I took my mom Christmas shopping today. Our little, Mercury Topaz was sitting in the driveway in pieces because of an annoying, screechy pulley, so I decided that it would be a good day to take my baby out. She’s a Chevy, S10 pickup with 4-wheel drive, great gas mileage, and a cap to keep the groceries dry. Though she’s not a young girl any more, she drives like a dream, clings to the road, and will haul just about anything. It’s probably the country hick in me that makes me love a pickup. True, she is a little difficult for Mom to get into, but being an independent woman, Mom shunned the idea of help, climbed into the cab of her own accord, and we were off on our Christmas shopping adventure.
The weather was unseasonably warm and inviting and the traffic was light. We couldn’t have asked for a more perfect day… until…

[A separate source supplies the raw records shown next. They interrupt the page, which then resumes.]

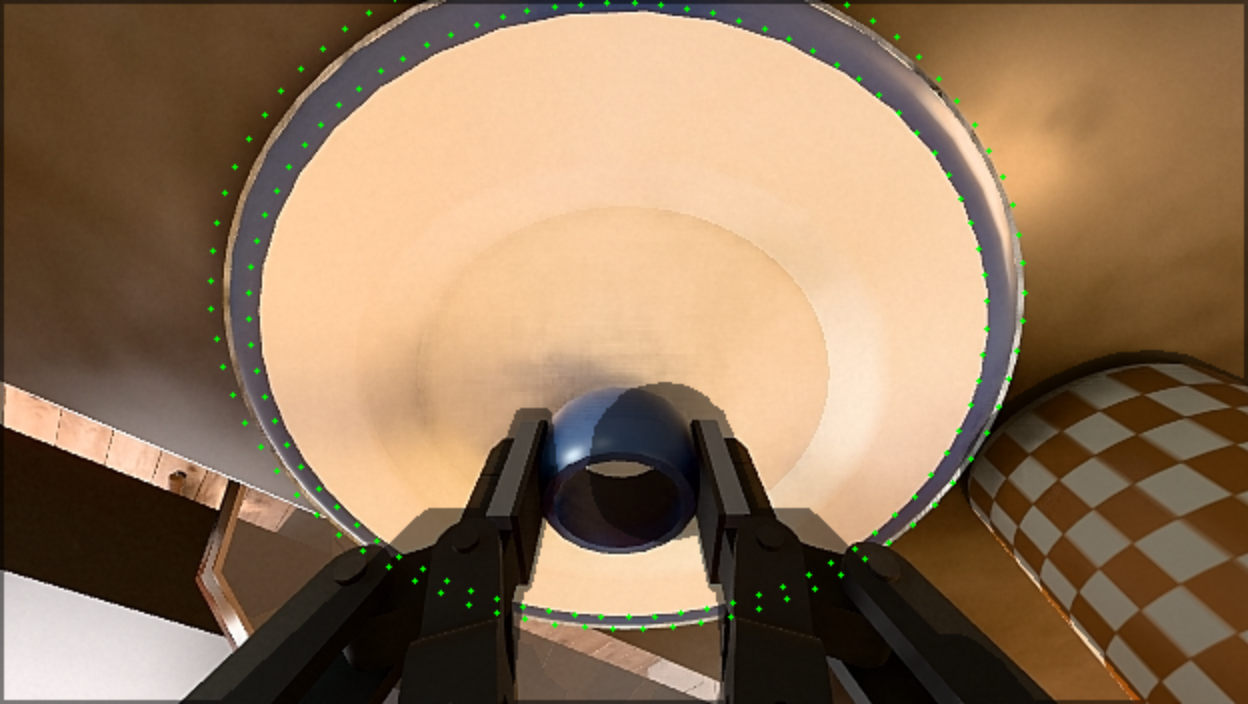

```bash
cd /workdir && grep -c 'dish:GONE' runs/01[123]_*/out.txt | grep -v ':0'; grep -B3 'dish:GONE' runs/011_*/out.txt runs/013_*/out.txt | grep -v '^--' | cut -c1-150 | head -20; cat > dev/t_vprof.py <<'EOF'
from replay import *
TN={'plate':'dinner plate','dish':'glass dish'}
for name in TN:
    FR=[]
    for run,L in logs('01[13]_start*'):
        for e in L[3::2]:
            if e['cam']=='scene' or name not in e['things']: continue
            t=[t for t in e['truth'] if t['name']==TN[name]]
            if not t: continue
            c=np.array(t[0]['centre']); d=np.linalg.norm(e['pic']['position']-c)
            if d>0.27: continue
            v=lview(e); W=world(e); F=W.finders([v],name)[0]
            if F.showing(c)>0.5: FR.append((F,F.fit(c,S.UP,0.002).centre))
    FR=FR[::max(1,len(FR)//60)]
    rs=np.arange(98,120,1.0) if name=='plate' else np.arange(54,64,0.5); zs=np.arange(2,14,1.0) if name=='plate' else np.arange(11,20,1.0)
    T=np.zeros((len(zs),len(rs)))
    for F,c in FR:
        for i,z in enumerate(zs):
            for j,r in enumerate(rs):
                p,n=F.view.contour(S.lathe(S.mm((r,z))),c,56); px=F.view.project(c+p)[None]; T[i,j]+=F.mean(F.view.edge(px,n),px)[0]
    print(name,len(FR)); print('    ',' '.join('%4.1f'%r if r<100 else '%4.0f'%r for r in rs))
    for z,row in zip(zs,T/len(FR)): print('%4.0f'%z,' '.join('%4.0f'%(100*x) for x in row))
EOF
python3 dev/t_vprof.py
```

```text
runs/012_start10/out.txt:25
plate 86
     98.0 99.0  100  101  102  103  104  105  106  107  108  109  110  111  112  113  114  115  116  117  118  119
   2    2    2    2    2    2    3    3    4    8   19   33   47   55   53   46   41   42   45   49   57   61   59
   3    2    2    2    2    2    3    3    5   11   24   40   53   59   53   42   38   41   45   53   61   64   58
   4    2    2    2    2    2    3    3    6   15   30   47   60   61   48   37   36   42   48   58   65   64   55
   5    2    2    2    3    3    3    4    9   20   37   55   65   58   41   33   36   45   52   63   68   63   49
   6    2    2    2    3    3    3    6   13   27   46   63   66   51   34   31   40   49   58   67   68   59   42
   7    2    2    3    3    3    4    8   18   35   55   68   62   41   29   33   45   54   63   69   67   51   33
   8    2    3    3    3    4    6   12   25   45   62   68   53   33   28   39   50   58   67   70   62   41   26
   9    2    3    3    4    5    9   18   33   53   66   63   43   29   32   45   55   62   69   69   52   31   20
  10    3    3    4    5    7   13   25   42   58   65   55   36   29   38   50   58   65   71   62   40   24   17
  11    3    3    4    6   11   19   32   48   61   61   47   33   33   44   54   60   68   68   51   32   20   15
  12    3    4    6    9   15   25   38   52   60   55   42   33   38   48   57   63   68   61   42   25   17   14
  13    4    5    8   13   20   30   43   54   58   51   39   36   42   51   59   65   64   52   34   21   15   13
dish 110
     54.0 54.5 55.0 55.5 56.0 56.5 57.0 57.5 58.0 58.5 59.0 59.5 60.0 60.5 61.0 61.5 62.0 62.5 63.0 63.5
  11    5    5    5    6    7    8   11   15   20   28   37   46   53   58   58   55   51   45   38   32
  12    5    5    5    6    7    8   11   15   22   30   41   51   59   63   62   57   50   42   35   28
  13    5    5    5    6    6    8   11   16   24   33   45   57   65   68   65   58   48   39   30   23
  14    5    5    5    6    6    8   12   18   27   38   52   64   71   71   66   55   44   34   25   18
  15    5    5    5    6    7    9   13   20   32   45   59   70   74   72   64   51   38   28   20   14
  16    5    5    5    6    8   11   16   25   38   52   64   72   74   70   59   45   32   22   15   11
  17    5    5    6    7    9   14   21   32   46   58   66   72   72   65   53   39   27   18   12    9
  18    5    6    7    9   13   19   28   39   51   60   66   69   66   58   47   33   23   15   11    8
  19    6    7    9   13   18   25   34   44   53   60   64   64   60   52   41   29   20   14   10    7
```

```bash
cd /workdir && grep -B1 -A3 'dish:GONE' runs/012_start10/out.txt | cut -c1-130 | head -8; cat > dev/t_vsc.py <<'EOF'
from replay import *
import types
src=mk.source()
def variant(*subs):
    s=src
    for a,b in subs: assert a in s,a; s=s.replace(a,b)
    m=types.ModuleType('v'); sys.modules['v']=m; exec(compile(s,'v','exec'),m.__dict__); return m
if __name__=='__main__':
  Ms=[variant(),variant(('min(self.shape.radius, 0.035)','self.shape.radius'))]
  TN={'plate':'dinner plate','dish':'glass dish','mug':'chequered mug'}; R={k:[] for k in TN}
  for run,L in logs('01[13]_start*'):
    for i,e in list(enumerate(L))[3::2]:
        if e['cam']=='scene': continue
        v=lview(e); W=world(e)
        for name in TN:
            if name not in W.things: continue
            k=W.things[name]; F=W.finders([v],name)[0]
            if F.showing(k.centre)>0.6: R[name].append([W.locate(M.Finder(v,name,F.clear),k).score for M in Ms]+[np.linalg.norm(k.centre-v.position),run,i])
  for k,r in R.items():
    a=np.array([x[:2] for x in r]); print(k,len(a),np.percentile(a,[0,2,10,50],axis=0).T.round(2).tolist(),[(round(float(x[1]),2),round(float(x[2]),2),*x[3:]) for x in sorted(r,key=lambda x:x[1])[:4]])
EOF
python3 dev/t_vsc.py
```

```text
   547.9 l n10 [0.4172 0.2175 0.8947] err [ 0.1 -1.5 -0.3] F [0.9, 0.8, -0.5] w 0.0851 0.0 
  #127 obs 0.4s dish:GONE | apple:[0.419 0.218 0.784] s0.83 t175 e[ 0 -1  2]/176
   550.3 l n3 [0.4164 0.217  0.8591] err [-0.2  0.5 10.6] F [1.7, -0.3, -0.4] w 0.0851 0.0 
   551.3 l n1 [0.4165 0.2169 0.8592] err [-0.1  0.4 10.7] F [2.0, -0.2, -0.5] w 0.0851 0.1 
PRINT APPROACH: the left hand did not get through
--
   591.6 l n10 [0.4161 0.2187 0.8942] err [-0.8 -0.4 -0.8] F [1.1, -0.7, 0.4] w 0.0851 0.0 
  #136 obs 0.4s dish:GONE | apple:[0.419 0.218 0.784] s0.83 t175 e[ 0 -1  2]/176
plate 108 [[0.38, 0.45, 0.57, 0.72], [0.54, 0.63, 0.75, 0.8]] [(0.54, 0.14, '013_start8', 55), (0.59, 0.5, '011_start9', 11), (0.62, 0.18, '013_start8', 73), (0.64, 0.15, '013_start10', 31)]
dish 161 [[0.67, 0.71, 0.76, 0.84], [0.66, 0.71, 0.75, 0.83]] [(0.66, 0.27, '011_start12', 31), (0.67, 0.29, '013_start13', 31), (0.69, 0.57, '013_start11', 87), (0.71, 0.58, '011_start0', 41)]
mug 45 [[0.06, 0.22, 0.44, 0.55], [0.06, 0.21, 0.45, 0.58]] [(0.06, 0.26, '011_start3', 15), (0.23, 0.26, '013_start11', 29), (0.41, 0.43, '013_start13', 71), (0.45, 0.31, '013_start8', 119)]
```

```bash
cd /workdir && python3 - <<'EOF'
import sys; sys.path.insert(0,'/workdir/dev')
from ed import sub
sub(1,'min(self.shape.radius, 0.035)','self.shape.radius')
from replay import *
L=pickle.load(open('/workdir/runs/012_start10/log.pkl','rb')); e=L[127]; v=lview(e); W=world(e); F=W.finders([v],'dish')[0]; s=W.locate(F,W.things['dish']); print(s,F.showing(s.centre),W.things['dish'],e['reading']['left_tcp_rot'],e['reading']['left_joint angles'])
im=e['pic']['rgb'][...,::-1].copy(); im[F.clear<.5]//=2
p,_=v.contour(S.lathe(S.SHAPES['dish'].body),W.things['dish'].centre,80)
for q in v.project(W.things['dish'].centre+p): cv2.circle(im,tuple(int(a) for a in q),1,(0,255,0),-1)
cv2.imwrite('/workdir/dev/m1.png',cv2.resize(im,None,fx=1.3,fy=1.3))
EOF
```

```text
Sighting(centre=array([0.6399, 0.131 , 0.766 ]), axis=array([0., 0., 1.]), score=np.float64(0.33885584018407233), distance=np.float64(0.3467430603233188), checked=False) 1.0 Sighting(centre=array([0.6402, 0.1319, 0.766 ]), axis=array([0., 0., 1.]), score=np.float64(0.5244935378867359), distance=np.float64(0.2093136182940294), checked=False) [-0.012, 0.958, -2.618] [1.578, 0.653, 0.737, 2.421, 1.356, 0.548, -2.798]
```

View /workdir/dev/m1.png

I slowed the truck to a stop at a red light, and the 4-wheel drive indicator light flashed on. We came to a grinding stop as the transmission screamed in agony. Trying to appear nonchalant, so as not to upset my mother, I pulled to the side of the highway and worked with the gear shift until I was sure the truck was out of 4 wheel drive, then pulled back onto the road. The grinding had stopped, but by the time I got my mom home, the truck had consumed an incredible amount of gasoline, and she wasn’t leaking. I had checked the fluids earlier in the day. They were fine. I checked them again. There was no change. Suspecting that she was still locked in 4 wheel drive or that my transmission was headed south, I decided to call my husband before I left for the evening and alert him to the possibility that he would have to come out to rescue me. My truck went as far as my driveway, and that is where she will sit until we can find out why she goes in and out of 4 wheel drive on her own. So, I have been scanning the repair sites.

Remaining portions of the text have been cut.